En la calle de República de Uruguay, afuera del famoso restaurante El Danubio, don Jesús hacía guardia las tardes de los viernes y sábados, los mejores días para encontrar buena clientela. Muchos políticos, estrellas de la farándula y empresarios cruzaban por ahí. El embajador de los Estados Unidos en México, Robert McBride, era uno de sus clientes habituales. “Ya hasta se sabía mi nombre, me decía Chu-chio, con su acento gringo. Siempre muy amable y hasta una vez me regaló, además de la propina, 10 dólares para la buena suerte”.
Los domingos sin duda eran para agarrar clientela afuera de la Catedral. Muchas familias, mucho extranjero. “Le hablo de tiempos en los que aún no era muy común traer tenis. Todavía a principios de los setenta la gente usaba zapatos. Había cierta elegancia. Los hombres pantalón de vestir y camisa. Las señoras sus vestidos bonitos y zapatillas. Yo acostumbraba traer un tablón más bajo empotrado a mi cajón, para sacarlo cuando las damas requerían un servicio y no tuvieran que subir la pierna”.

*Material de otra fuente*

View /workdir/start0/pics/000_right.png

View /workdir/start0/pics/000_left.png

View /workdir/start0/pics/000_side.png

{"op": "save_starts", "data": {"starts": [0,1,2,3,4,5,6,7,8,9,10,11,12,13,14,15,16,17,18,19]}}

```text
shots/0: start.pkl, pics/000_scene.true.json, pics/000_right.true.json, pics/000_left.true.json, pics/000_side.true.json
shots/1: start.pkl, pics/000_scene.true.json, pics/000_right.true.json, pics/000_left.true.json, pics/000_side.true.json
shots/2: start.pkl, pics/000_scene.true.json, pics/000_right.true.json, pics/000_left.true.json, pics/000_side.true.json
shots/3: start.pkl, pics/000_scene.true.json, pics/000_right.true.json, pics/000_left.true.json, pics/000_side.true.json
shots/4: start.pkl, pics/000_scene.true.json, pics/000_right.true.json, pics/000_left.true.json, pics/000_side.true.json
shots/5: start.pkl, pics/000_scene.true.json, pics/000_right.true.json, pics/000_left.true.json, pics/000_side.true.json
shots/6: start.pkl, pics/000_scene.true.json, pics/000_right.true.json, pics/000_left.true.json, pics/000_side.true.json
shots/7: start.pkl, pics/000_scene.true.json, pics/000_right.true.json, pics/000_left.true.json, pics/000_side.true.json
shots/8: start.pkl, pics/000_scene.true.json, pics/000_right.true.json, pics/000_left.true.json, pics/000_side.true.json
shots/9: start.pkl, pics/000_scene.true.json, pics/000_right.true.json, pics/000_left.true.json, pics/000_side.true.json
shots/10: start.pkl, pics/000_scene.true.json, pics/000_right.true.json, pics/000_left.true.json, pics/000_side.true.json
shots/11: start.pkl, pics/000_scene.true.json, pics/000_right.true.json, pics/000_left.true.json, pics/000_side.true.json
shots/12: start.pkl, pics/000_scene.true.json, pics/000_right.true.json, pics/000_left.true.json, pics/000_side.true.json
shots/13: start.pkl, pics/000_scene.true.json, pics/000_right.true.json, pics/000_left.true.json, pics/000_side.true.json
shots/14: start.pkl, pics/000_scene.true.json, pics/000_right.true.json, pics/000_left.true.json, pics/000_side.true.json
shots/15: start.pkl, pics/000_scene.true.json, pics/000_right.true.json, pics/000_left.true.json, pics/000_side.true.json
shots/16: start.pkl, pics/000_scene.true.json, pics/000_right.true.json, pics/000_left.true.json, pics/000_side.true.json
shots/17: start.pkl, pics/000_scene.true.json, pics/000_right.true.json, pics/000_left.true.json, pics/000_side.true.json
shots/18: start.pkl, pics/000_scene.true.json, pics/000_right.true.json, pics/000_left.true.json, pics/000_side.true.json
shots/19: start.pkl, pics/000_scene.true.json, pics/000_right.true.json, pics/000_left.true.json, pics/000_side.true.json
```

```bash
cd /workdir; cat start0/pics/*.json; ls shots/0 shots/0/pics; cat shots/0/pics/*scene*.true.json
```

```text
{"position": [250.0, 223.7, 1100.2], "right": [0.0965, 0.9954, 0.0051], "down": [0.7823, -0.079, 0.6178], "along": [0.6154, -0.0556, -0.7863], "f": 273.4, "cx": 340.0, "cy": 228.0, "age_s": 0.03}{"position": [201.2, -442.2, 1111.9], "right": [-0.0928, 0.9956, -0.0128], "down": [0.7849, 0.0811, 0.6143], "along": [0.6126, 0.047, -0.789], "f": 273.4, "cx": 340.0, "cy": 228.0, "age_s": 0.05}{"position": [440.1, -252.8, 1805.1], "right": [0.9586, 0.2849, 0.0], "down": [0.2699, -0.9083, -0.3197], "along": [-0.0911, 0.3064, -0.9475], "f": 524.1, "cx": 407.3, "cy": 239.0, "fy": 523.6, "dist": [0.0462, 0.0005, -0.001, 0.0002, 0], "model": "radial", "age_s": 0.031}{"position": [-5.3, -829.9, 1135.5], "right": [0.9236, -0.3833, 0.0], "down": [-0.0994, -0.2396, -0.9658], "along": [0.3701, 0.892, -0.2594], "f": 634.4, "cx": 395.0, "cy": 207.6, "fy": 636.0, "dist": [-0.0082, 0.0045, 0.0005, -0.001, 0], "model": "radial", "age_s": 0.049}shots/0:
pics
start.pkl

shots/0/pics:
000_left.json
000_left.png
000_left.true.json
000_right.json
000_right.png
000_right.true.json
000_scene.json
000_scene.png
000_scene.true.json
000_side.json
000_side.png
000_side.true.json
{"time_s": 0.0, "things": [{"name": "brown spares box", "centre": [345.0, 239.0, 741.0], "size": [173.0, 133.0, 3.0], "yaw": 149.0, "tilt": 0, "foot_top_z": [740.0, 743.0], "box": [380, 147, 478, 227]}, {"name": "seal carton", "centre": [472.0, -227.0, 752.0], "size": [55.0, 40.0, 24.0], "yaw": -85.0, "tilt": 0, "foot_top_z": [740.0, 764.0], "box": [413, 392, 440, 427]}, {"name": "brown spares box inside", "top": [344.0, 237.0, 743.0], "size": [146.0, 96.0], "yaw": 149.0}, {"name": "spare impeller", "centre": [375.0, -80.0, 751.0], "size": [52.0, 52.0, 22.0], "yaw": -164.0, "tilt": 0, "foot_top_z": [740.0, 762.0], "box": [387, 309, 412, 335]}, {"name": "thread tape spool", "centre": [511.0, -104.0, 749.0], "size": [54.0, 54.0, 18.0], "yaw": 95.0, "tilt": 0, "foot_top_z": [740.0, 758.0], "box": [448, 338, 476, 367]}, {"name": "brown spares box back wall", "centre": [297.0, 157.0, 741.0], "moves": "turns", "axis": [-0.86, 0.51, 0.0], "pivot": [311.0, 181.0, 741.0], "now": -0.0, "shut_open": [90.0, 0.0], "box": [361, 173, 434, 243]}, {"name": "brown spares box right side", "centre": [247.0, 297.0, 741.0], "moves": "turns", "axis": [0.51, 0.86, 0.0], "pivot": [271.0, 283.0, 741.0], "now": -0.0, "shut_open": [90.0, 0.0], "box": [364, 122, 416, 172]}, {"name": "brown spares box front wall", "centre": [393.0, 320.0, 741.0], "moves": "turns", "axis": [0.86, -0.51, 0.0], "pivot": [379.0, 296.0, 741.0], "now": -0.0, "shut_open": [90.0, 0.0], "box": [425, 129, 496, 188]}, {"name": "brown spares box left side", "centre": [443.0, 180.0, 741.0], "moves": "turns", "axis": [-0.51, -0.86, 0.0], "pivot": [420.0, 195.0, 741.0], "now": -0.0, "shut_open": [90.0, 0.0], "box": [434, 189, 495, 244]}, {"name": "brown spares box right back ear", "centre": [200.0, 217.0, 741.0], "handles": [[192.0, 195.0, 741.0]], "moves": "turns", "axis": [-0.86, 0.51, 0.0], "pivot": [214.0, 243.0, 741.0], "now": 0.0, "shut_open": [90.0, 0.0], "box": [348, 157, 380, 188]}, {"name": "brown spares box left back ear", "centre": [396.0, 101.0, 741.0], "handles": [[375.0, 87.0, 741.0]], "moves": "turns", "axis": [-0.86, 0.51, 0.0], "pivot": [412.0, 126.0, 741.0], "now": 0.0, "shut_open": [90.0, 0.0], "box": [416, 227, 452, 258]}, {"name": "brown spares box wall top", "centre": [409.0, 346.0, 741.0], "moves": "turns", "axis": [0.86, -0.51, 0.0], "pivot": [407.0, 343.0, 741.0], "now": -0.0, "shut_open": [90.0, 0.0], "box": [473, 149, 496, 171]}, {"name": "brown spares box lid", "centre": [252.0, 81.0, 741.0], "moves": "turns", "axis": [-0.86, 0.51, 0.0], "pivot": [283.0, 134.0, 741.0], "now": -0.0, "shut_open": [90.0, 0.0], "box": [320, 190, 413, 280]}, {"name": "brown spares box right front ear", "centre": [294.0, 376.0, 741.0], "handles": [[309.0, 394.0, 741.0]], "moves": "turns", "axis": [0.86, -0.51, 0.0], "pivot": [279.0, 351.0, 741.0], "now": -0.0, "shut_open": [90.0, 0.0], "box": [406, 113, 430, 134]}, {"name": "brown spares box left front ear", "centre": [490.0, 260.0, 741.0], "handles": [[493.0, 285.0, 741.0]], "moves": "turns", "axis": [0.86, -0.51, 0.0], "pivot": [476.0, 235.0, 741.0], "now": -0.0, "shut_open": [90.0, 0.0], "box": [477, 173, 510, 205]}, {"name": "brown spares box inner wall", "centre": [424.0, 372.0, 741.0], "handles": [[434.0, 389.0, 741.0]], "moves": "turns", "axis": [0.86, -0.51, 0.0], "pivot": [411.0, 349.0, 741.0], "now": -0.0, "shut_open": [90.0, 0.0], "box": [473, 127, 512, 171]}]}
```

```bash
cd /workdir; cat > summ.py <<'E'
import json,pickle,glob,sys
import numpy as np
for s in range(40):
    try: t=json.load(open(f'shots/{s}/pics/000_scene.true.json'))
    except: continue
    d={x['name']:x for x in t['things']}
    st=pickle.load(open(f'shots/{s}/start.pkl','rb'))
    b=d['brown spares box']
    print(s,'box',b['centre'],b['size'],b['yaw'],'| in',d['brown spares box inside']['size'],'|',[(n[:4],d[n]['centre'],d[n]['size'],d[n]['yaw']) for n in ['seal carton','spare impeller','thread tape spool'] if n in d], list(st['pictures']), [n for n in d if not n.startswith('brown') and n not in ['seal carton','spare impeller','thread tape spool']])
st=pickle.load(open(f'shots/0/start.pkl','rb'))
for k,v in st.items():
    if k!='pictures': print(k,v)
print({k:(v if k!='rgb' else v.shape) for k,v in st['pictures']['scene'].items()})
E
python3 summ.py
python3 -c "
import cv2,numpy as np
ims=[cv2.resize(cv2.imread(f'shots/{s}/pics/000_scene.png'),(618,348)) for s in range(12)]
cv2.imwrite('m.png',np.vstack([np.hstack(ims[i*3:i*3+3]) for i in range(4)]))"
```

La semana terminaba para don Jesús en el café El Popular, también uno de los más antiguos del Centro, además del bar La Ópera, donde sólo entraban los boleros de confianza a trabajar por turnos.
“Era una ruleta, porque si había función en Bellas Artes, muchos boleros preferían dejar La Ópera para ir por la clientela segura. Sin embargo, si uno se esperaba, siempre llegaba a este lugar gente interesante como la guapa Olga Breeskin, el escritor Carlos Fuentes, el Indio Fernández, todos querían enseñarle a sus amigos el famoso balazo de Pancho Villa”.
Con los cambios instaurados en los años ochenta y noventa, los boleros de a pie se fueron haciendo menos, reemplazados por “los de a fijo”, que según cuenta don Jesús, hicieron sus uniones y tenían que pagar proteccion y uso de suelo a las mafias en turno.
“Fuimos pocos los que quedamos de a pie, nos decían los falderos, los paseadores o los ruleteros. La ciudad cambió mucho, también el jale. Pero muchos lugares siguen iguales afortunadamente. Son los sobrevivientes, son como los recuerdos, los años le hacen los que el viento a Juárez”.